Now a challenge has come from an unexpected quarter, namely, Paris. The French minister of justice has opened a new commercial court within the Paris Court of Appeal. The court fees are set at Euros 100, much less than the British Commercial Court. The court aims "to offer speedy resolution, transparent decision making and guaranteed enforceability of judgments throughout the EU."

This can be seen as part of the modernisation drive under Macron. His predecessor, Sarkozy, attempted to do something similar making Paris the litigation centre of Europe, but the proposal went nowhere. This is part of a portfolio of changes:
Nicole Belloubet, minister of justice, said the international chamber is one of a series of innovations aimed at creating 'clearer rules of play in tune with today’s global and digital economy’. These include the 2016 reform of contract law - the first substantial change for two centuries - and a measure allowing lawyers from non-EU states to practise as ‘foreign legal consultants’.
While applications have to be made in French, testimony and decisions will be in both French and English, and the judges will be bilingual. One hope is to attract US companies to use Paris as their European litigation centre (post-Brexit perhaps).

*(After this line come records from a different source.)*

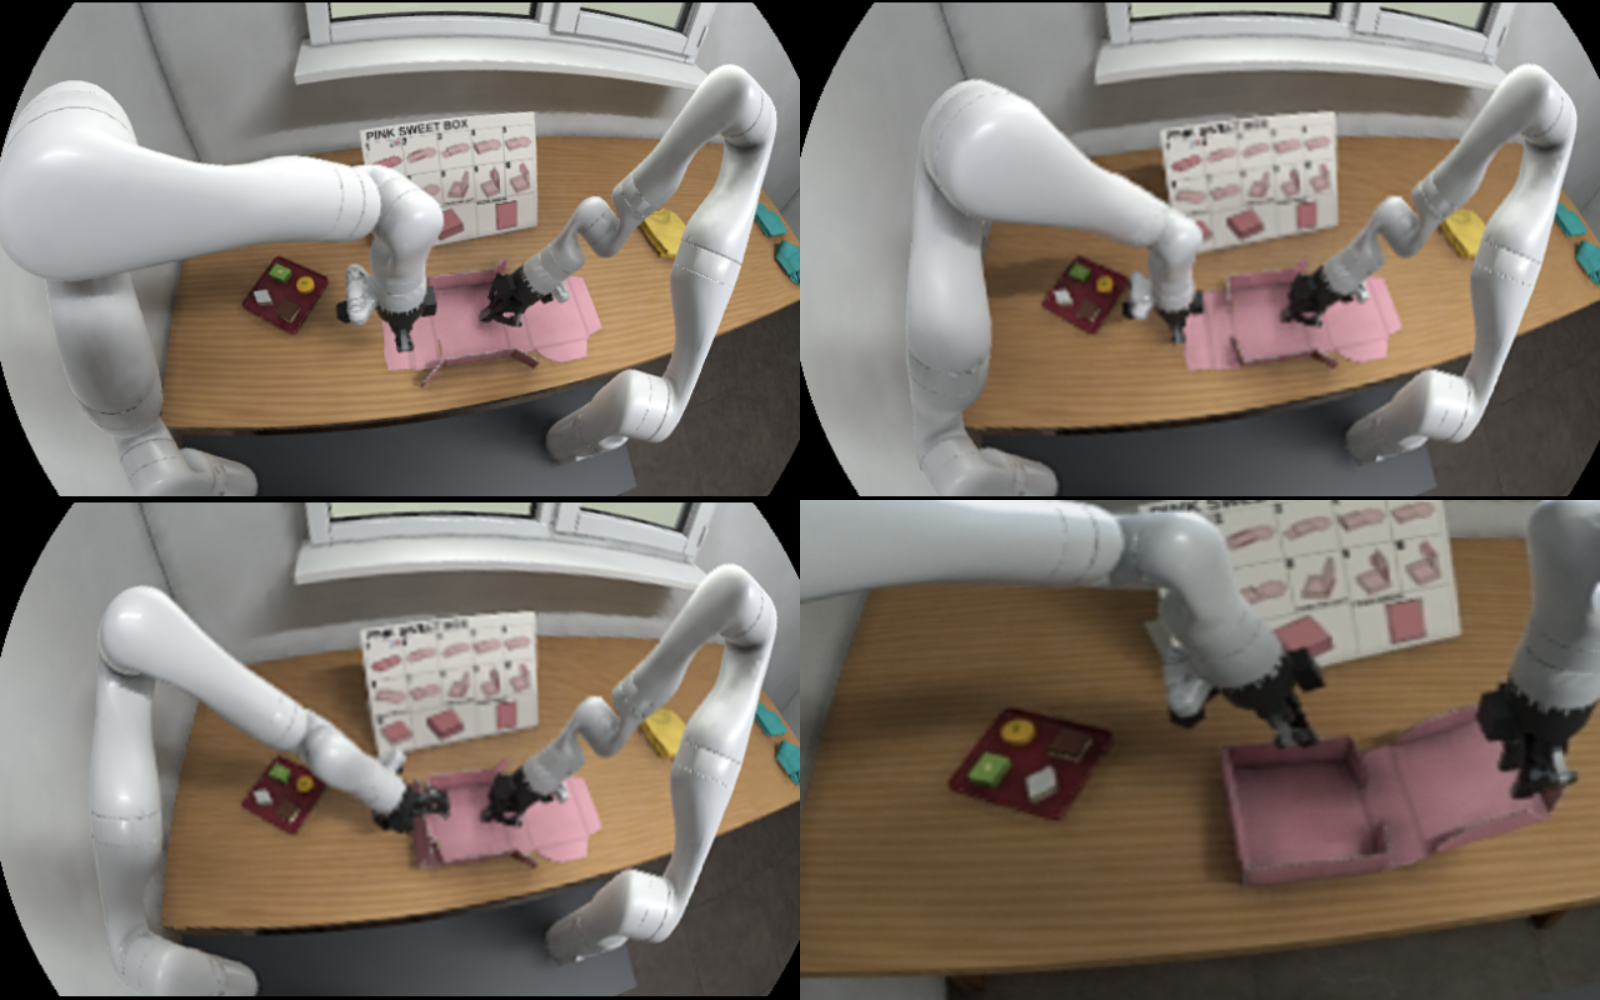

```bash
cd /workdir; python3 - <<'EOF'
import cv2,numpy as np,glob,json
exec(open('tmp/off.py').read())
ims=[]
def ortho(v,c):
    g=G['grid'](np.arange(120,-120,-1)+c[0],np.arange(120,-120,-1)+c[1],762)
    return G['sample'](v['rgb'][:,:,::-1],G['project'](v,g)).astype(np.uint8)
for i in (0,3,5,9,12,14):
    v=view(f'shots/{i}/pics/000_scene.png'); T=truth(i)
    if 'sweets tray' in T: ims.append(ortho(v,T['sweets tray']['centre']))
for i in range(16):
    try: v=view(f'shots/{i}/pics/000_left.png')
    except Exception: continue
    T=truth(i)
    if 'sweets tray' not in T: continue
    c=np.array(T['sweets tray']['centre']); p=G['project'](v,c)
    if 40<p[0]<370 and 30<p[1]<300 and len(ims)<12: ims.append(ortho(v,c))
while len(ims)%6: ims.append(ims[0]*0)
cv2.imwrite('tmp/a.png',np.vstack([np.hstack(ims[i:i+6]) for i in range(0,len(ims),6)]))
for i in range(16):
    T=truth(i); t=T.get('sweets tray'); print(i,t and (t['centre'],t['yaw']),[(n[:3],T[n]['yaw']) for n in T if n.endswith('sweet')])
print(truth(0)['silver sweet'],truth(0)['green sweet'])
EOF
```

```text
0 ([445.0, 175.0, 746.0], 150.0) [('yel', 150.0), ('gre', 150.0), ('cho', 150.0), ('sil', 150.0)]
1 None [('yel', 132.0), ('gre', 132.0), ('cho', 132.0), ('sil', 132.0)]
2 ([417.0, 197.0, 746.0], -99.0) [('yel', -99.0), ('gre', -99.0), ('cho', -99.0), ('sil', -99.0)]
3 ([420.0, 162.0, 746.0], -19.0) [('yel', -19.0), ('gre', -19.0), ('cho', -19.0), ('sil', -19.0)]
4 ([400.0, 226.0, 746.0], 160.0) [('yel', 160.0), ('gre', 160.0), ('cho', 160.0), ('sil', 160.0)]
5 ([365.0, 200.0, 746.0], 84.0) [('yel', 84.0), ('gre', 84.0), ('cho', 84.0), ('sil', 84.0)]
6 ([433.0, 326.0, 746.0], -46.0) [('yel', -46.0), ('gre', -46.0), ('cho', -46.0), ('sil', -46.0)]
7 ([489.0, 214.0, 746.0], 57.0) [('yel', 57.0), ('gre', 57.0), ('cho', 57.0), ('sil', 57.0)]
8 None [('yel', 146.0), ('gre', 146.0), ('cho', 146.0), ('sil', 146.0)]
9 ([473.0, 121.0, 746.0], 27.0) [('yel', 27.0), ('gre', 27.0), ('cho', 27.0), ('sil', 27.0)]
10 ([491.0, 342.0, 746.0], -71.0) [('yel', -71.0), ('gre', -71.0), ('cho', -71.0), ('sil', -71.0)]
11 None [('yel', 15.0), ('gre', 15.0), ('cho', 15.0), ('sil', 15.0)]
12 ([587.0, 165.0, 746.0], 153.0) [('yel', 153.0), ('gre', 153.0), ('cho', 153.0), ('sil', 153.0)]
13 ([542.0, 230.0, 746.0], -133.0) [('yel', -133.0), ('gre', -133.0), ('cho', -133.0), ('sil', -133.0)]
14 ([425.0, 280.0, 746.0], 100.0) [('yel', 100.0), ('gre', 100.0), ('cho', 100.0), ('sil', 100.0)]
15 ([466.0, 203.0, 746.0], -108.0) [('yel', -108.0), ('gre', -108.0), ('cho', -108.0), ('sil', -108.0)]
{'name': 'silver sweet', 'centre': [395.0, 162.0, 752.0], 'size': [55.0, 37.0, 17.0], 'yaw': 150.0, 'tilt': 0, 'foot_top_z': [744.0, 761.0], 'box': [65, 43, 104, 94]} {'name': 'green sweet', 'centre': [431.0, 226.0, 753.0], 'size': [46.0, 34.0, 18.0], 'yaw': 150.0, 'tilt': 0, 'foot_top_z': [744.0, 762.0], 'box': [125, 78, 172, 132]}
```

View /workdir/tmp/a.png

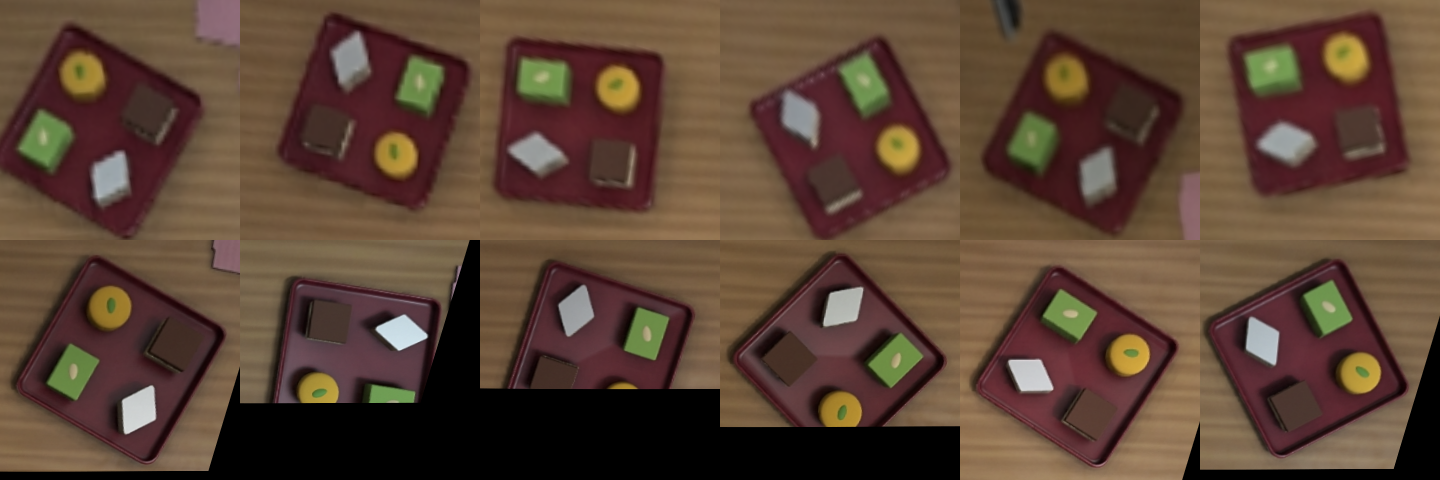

How flexible and user-friendly such a court will be is open. The Commercial Court has always been attuned to its users, especially with its Users Group. The Paris fees are cheap but they aren't the key issue. Paris has a thriving arbitration culture with the ICC in residence and its attraction for north-south disputes, but it is multi-cultural. Can the Paris court become the new 'court of pie powder'?

Much depends on how the big international law firms situate themselves if Brexit is successful--I hope not--as well as the financial institutions. Big commercial law is part of a matrix of institutions that includes consultants, accounting firms, law firms, banks and the like. Law firms and barristers' chambers that practise in these fields tend to have offices overseas and see themselves as cosmopolitan and international. I wonder if French avocats feel the same way. However they react it will be good to see some competition in the global legal order. As the English know the returns can be substantial.